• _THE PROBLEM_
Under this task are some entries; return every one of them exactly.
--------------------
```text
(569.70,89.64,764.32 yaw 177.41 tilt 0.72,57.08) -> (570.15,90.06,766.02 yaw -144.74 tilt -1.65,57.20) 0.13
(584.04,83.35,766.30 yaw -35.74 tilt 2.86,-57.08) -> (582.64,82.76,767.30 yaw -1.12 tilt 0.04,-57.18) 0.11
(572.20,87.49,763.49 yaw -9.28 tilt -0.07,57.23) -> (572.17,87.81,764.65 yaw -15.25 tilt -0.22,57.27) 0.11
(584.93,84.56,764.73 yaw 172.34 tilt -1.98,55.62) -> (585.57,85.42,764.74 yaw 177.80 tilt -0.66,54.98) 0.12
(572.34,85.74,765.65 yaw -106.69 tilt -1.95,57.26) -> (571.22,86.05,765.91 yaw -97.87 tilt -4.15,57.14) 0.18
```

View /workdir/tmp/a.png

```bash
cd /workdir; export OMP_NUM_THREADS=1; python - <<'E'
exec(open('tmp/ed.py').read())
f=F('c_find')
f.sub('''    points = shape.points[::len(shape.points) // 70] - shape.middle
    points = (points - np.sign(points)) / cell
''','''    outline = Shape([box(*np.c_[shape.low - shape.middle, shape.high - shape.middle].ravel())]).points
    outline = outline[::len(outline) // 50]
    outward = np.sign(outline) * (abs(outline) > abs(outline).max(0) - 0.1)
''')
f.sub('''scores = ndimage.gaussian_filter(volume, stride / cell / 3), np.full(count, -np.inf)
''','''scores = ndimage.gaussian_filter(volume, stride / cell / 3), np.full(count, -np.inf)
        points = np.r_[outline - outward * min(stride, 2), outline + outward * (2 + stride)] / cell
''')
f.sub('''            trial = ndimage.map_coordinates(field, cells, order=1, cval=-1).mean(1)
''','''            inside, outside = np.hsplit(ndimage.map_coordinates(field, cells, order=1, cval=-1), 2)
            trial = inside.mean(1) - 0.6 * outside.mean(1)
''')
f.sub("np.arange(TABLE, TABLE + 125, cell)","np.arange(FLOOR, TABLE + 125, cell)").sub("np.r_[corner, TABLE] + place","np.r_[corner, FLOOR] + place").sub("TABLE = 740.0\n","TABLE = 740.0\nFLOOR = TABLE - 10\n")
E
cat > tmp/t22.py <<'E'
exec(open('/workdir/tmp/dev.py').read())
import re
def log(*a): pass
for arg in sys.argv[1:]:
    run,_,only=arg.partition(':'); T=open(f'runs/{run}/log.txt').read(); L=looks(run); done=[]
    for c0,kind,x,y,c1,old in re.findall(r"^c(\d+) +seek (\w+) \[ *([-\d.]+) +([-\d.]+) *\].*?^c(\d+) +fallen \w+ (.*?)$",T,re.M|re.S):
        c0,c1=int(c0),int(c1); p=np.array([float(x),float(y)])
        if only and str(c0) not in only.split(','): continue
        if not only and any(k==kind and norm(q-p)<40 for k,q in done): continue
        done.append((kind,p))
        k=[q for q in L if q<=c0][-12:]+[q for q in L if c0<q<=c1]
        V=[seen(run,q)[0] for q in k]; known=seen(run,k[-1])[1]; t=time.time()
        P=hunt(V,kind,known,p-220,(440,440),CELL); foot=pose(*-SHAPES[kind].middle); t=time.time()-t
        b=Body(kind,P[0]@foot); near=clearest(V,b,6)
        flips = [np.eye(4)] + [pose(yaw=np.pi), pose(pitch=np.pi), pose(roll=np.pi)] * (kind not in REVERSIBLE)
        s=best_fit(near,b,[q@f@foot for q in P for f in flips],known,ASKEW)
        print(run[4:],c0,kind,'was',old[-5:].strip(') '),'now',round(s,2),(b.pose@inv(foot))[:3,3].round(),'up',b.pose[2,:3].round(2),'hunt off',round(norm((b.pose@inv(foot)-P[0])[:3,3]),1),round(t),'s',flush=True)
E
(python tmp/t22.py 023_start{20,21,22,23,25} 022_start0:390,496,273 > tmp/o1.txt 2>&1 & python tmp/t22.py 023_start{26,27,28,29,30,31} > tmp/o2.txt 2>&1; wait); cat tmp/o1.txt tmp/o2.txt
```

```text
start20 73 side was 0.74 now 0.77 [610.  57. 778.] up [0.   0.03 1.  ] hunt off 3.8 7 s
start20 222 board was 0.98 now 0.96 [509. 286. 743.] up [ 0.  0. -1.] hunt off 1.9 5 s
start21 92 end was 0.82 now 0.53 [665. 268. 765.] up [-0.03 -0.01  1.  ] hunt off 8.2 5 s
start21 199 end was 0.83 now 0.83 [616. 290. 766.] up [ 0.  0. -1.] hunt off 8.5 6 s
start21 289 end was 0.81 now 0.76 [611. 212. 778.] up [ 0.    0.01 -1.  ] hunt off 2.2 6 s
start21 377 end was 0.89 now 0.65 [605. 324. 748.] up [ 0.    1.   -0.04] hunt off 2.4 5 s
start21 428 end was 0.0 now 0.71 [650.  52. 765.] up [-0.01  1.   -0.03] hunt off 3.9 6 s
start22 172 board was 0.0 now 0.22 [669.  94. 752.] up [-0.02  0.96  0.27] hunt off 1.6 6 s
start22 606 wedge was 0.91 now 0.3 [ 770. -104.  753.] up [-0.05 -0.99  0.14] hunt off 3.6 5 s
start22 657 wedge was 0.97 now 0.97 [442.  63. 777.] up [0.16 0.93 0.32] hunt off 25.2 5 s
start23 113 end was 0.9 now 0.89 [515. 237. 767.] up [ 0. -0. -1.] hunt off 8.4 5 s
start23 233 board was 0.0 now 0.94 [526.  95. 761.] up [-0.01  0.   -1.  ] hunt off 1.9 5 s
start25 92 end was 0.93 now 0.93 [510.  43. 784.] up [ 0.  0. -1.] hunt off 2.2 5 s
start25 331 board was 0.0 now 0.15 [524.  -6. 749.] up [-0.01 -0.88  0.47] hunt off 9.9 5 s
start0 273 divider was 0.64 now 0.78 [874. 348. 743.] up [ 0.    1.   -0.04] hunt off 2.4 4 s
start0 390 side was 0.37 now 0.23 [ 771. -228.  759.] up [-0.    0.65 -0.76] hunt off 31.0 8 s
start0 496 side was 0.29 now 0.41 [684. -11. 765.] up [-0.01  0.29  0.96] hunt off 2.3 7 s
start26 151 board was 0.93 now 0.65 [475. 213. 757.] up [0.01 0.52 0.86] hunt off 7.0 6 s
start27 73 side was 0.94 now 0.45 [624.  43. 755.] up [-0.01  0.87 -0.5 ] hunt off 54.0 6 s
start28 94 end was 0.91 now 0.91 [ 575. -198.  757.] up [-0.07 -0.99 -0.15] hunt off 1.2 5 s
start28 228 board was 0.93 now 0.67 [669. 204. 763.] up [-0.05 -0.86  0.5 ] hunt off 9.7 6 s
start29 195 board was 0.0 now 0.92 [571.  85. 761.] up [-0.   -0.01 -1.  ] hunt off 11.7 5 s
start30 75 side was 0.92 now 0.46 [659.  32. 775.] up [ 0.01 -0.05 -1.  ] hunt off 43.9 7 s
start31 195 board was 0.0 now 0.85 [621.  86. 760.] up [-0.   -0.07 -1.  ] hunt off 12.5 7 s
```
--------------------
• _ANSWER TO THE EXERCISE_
```text
(569.70,89.64,764.32 yaw 177.41 tilt 0.72,57.08) -> (570.15,90.06,766.02 yaw -144.74 tilt -1.65,57.20) 0.13
(584.04,83.35,766.30 yaw -35.74 tilt 2.86,-57.08) -> (582.64,82.76,767.30 yaw -1.12 tilt 0.04,-57.18) 0.11
(572.20,87.49,763.49 yaw -9.28 tilt -0.07,57.23) -> (572.17,87.81,764.65 yaw -15.25 tilt -0.22,57.27) 0.11
(584.93,84.56,764.73 yaw 172.34 tilt -1.98,55.62) -> (585.57,85.42,764.74 yaw 177.80 tilt -0.66,54.98) 0.12
(572.34,85.74,765.65 yaw -106.69 tilt -1.95,57.26) -> (571.22,86.05,765.91 yaw -97.87 tilt -4.15,57.14) 0.18
```

View /workdir/tmp/a.png

```bash
cd /workdir; export OMP_NUM_THREADS=1; python - <<'E'
exec(open('tmp/ed.py').read())
f=F('c_find')
f.sub('''    points = shape.points[::len(shape.points) // 70] - shape.middle
    points = (points - np.sign(points)) / cell
''','''    outline = Shape([box(*np.c_[shape.low - shape.middle, shape.high - shape.middle].ravel())]).points
    outline = outline[::len(outline) // 50]
    outward = np.sign(outline) * (abs(outline) > abs(outline).max(0) - 0.1)
''')
f.sub('''scores = ndimage.gaussian_filter(volume, stride / cell / 3), np.full(count, -np.inf)
''','''scores = ndimage.gaussian_filter(volume, stride / cell / 3), np.full(count, -np.inf)
        points = np.r_[outline - outward * min(stride, 2), outline + outward * (2 + stride)] / cell
''')
f.sub('''            trial = ndimage.map_coordinates(field, cells, order=1, cval=-1).mean(1)
''','''            inside, outside = np.hsplit(ndimage.map_coordinates(field, cells, order=1, cval=-1), 2)
            trial = inside.mean(1) - 0.6 * outside.mean(1)
''')
f.sub("np.arange(TABLE, TABLE + 125, cell)","np.arange(FLOOR, TABLE + 125, cell)").sub("np.r_[corner, TABLE] + place","np.r_[corner, FLOOR] + place").sub("TABLE = 740.0\n","TABLE = 740.0\nFLOOR = TABLE - 10\n")
E
cat > tmp/t22.py <<'E'
exec(open('/workdir/tmp/dev.py').read())
import re
def log(*a): pass
for arg in sys.argv[1:]:
    run,_,only=arg.partition(':'); T=open(f'runs/{run}/log.txt').read(); L=looks(run); done=[]
    for c0,kind,x,y,c1,old in re.findall(r"^c(\d+) +seek (\w+) \[ *([-\d.]+) +([-\d.]+) *\].*?^c(\d+) +fallen \w+ (.*?)$",T,re.M|re.S):
        c0,c1=int(c0),int(c1); p=np.array([float(x),float(y)])
        if only and str(c0) not in only.split(','): continue
        if not only and any(k==kind and norm(q-p)<40 for k,q in done): continue
        done.append((kind,p))
        k=[q for q in L if q<=c0][-12:]+[q for q in L if c0<q<=c1]
        V=[seen(run,q)[0] for q in k]; known=seen(run,k[-1])[1]; t=time.time()
        P=hunt(V,kind,known,p-220,(440,440),CELL); foot=pose(*-SHAPES[kind].middle); t=time.time()-t
        b=Body(kind,P[0]@foot); near=clearest(V,b,6)
        flips = [np.eye(4)] + [pose(yaw=np.pi), pose(pitch=np.pi), pose(roll=np.pi)] * (kind not in REVERSIBLE)
        s=best_fit(near,b,[q@f@foot for q in P for f in flips],known,ASKEW)
        print(run[4:],c0,kind,'was',old[-5:].strip(') '),'now',round(s,2),(b.pose@inv(foot))[:3,3].round(),'up',b.pose[2,:3].round(2),'hunt off',round(norm((b.pose@inv(foot)-P[0])[:3,3]),1),round(t),'s',flush=True)
E
(python tmp/t22.py 023_start{20,21,22,23,25} 022_start0:390,496,273 > tmp/o1.txt 2>&1 & python tmp/t22.py 023_start{26,27,28,29,30,31} > tmp/o2.txt 2>&1; wait); cat tmp/o1.txt tmp/o2.txt
```

```text
start20 73 side was 0.74 now 0.77 [610.  57. 778.] up [0.   0.03 1.  ] hunt off 3.8 7 s
start20 222 board was 0.98 now 0.96 [509. 286. 743.] up [ 0.  0. -1.] hunt off 1.9 5 s
start21 92 end was 0.82 now 0.53 [665. 268. 765.] up [-0.03 -0.01  1.  ] hunt off 8.2 5 s
start21 199 end was 0.83 now 0.83 [616. 290. 766.] up [ 0.  0. -1.] hunt off 8.5 6 s
start21 289 end was 0.81 now 0.76 [611. 212. 778.] up [ 0.    0.01 -1.  ] hunt off 2.2 6 s
start21 377 end was 0.89 now 0.65 [605. 324. 748.] up [ 0.    1.   -0.04] hunt off 2.4 5 s
start21 428 end was 0.0 now 0.71 [650.  52. 765.] up [-0.01  1.   -0.03] hunt off 3.9 6 s
start22 172 board was 0.0 now 0.22 [669.  94. 752.] up [-0.02  0.96  0.27] hunt off 1.6 6 s
start22 606 wedge was 0.91 now 0.3 [ 770. -104.  753.] up [-0.05 -0.99  0.14] hunt off 3.6 5 s
start22 657 wedge was 0.97 now 0.97 [442.  63. 777.] up [0.16 0.93 0.32] hunt off 25.2 5 s
start23 113 end was 0.9 now 0.89 [515. 237. 767.] up [ 0. -0. -1.] hunt off 8.4 5 s
start23 233 board was 0.0 now 0.94 [526.  95. 761.] up [-0.01  0.   -1.  ] hunt off 1.9 5 s
start25 92 end was 0.93 now 0.93 [510.  43. 784.] up [ 0.  0. -1.] hunt off 2.2 5 s
start25 331 board was 0.0 now 0.15 [524.  -6. 749.] up [-0.01 -0.88  0.47] hunt off 9.9 5 s
start0 273 divider was 0.64 now 0.78 [874. 348. 743.] up [ 0.    1.   -0.04] hunt off 2.4 4 s
start0 390 side was 0.37 now 0.23 [ 771. -228.  759.] up [-0.    0.65 -0.76] hunt off 31.0 8 s
start0 496 side was 0.29 now 0.41 [684. -11. 765.] up [-0.01  0.29  0.96] hunt off 2.3 7 s
start26 151 board was 0.93 now 0.65 [475. 213. 757.] up [0.01 0.52 0.86] hunt off 7.0 6 s
start27 73 side was 0.94 now 0.45 [624.  43. 755.] up [-0.01  0.87 -0.5 ] hunt off 54.0 6 s
start28 94 end was 0.91 now 0.91 [ 575. -198.  757.] up [-0.07 -0.99 -0.15] hunt off 1.2 5 s
start28 228 board was 0.93 now 0.67 [669. 204. 763.] up [-0.05 -0.86  0.5 ] hunt off 9.7 6 s
start29 195 board was 0.0 now 0.92 [571.  85. 761.] up [-0.   -0.01 -1.  ] hunt off 11.7 5 s
start30 75 side was 0.92 now 0.46 [659.  32. 775.] up [ 0.01 -0.05 -1.  ] hunt off 43.9 7 s
start31 195 board was 0.0 now 0.85 [621.  86. 760.] up [-0.   -0.07 -1.  ] hunt off 12.5 7 s
```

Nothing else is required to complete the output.